Presenter
Steven G. Driese
Professor and Graduate Program Director
Department of Geosciences, Baylor University
Abstract
Time duration of pedogenesis is one of the most elusive parameters in studies of paleoweathering, especially for deep-time paleosols with limited or unavailable geochronological control. The Neoproterozoic Baltic paleosol (600-560 Ma) developed on a major disconformity in the eroded Paleo- to Mesoproterozoic crystalline basement of the former Baltica continent in northwest Russia, Estonia, Latvia and Lithuania. Mean Annual Precipitation (1500-1600 mm yr-1: CIA-K) and Mean Annual Temperature (10-15 oC: PPM1.0) were estimated using bulk geochemistry for three deep weathering profiles sampled from drillcores. Mass-balance calculations assumed immobile Al2O3 during weathering, because it shows less variability with depth, on a relative percentage basis, than TiO2 or Zr.

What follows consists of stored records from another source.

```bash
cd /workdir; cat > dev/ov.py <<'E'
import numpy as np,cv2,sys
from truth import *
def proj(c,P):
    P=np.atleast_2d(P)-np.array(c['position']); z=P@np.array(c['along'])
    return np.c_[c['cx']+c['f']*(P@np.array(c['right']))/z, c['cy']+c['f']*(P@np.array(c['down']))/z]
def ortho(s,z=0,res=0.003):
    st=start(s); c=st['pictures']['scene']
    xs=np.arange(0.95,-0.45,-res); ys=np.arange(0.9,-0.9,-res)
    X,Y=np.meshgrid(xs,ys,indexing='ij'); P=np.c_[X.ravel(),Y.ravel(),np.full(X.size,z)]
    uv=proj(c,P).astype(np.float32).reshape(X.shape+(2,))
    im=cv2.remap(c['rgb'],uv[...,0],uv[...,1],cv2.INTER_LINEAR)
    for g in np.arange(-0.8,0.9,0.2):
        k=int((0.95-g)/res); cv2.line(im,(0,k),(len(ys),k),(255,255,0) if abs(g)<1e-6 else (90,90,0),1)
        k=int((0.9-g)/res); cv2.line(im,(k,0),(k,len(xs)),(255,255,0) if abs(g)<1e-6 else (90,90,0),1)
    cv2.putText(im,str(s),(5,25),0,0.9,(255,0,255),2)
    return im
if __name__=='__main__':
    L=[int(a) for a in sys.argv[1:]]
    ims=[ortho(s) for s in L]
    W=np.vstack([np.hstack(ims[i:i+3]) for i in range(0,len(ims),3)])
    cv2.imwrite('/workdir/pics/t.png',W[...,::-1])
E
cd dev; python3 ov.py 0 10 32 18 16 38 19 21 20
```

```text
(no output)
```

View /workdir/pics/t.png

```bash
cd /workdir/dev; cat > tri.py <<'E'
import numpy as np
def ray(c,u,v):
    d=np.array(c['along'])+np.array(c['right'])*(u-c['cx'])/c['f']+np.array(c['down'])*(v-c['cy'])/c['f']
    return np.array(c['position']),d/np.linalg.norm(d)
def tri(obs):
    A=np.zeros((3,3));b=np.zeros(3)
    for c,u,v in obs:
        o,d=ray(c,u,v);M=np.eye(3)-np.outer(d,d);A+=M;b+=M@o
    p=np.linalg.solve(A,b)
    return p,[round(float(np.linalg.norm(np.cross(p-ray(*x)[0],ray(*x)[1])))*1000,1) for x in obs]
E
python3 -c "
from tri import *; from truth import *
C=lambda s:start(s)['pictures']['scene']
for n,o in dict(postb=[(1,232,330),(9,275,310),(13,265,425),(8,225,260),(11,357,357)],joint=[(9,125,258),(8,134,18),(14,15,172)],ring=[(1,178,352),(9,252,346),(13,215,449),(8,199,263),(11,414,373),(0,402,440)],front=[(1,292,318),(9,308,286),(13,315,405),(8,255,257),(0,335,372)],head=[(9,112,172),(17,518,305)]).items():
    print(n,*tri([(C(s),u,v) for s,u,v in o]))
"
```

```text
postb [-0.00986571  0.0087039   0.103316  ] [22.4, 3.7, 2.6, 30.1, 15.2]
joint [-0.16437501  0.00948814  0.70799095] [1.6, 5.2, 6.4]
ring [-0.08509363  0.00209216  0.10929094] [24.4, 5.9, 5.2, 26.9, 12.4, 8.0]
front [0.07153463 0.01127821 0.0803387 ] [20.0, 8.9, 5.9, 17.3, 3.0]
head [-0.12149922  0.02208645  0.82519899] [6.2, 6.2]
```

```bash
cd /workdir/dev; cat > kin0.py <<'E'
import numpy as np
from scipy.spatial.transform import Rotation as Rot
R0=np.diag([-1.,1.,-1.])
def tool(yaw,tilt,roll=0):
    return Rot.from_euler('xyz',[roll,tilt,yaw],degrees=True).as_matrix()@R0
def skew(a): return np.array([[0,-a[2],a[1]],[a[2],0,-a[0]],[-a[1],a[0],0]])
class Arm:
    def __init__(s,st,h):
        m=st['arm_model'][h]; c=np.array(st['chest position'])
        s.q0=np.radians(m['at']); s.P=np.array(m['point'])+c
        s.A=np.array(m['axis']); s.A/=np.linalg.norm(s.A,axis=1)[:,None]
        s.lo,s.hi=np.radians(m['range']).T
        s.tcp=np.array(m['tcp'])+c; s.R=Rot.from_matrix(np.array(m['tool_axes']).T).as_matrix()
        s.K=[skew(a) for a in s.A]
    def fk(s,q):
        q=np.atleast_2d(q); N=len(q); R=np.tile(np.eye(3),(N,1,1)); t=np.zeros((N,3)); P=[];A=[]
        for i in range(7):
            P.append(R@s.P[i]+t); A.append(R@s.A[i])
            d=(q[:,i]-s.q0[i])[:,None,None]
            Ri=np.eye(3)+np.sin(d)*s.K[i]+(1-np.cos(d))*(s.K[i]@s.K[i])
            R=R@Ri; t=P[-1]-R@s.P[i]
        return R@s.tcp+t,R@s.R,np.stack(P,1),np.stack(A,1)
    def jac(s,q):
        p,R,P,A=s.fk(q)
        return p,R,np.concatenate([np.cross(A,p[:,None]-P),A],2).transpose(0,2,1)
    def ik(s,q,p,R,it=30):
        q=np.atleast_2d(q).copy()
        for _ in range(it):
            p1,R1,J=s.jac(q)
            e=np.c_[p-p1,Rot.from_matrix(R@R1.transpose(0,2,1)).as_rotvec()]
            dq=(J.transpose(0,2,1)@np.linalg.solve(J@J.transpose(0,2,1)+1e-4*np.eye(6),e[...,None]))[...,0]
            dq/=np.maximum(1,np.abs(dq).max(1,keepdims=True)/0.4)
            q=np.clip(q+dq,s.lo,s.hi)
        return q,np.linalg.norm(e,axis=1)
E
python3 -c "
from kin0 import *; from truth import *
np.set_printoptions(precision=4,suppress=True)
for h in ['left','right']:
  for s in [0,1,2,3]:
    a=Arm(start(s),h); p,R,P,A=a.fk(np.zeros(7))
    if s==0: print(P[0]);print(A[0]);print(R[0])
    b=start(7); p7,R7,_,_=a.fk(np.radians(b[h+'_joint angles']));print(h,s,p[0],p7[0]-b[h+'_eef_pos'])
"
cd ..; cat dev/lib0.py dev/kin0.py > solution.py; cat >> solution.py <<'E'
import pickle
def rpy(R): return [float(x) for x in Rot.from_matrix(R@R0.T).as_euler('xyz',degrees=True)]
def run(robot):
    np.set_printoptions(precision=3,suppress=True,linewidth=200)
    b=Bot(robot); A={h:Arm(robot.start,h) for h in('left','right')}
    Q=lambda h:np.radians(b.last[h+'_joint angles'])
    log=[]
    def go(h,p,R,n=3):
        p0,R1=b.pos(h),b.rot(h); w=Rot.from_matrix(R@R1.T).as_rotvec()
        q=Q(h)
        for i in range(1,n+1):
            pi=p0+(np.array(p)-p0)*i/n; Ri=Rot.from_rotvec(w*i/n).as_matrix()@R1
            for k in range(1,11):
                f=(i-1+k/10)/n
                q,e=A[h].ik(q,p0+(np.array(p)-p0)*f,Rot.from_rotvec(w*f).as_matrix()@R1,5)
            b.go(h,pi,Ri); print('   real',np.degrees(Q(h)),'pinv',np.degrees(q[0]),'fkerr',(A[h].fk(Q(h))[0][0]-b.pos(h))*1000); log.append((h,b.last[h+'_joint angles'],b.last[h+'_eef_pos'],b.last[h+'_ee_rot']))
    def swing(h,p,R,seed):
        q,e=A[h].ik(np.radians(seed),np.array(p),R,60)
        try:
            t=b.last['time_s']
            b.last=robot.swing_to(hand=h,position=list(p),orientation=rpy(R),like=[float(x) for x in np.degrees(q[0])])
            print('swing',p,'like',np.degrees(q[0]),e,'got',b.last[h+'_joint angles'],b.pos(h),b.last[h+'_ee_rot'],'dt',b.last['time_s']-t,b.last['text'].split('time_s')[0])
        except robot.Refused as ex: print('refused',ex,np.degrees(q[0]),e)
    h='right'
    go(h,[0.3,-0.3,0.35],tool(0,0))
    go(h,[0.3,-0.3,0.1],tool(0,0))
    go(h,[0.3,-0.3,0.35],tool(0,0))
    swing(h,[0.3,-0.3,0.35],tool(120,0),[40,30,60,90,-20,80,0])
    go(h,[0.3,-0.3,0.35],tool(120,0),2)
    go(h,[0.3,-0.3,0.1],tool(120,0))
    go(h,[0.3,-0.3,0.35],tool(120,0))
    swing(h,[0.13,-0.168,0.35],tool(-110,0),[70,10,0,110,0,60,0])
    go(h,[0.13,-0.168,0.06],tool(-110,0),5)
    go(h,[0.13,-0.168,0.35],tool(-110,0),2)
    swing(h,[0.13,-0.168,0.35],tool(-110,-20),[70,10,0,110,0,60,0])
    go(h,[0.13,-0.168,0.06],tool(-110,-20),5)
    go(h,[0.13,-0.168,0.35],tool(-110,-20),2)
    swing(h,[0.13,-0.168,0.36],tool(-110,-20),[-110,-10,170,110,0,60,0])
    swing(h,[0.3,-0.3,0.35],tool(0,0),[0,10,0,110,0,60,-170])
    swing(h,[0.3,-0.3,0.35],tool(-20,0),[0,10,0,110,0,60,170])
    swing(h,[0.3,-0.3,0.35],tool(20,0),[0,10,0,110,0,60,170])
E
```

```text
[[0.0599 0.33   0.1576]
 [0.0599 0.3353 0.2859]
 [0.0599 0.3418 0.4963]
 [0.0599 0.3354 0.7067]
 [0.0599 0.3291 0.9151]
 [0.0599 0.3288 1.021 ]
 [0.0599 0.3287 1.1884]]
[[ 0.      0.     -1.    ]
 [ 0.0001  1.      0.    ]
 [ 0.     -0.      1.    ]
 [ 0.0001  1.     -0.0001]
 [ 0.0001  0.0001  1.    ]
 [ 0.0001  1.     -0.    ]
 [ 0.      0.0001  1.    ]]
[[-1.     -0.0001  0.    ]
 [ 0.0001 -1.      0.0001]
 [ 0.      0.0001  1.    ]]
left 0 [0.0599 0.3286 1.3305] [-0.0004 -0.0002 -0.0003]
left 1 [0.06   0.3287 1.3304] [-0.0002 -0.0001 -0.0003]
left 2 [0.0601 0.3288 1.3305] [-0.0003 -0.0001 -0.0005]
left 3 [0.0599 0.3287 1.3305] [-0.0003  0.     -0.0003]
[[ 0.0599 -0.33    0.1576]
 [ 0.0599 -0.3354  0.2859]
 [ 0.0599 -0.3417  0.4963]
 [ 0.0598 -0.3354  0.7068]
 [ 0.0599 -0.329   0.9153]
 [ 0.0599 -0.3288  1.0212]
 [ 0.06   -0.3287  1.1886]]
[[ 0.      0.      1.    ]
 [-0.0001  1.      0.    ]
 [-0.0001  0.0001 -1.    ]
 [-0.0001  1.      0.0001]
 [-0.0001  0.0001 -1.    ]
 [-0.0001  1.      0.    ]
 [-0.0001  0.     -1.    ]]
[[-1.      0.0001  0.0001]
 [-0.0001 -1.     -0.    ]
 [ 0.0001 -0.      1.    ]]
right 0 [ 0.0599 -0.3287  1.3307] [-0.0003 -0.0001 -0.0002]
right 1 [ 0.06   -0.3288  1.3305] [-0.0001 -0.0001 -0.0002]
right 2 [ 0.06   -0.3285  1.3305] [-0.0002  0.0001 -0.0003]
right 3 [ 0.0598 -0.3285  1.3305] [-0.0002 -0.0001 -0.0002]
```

Protoliths (parent materials) were chosen for each drillcore profile based on evaluation of Harker plots, as well as trends exhibited on A-C*N-K diagrams. A correction for K-metasomatism (additions) for each profile was applied and defined as K2OCALC, before calculating mass flux of K2O. Calculations for pCO2 follow the thermodynamic method of Sheldon, with evaluation of total mass flux for CaO, MgO, Na2O, and K2OCALC during weathering of each protolith material. Iterative calculations were then performed varying time duration of pedogenesis, while assuming all other parameters remained constant; when considering a range of acceptable values of paleoatmospheric pCO2 based on earlier studies (1.0 < x PIAL < 10.0), a minimum of 3.0 x 105 and a maximum of 5.7 x 106 yrs weathering duration is indicated, which is consistent with previous interpretations that the Baltic paleosol is a deep paleo-Oxisol. This long weathering duration estimate, using our approach here, does not require invoking a “transient Neoproterozoic greenhouse event” to explain the observed depth (to 40 m) and intensity of weathering, especially given newer paleolatitudinal reconstructions. Sensitivity testing of a “modern” granite weathering profile suggests that this is an appropriate procedure for saprolite-protolith systems with thin or no soil cover. Sensitivity of the pCO2 model to weathering duration can therefore be used for interpreting paleoweathering profiles in which pCO2 can been constrained independently by other studies.
About
Steve Driese obtained his B.S. degree in Geology from Southern Illinois University in 1977, and Master’s and Ph.D. degrees from the University of Wisconsin-Madison, in 1979 and 1982, respectively. Driese was previously a faculty member at the University of Tennessee-Knoxville from 1982-2004, and from 2004-2013 was Professor and Chair of the Department of Geology at Baylor University. He is currently Professor and Graduate Program Director at Baylor University in the recently renamed Department of Geosciences, and was appointed Associate Dean for Research in the Graduate School in 2016.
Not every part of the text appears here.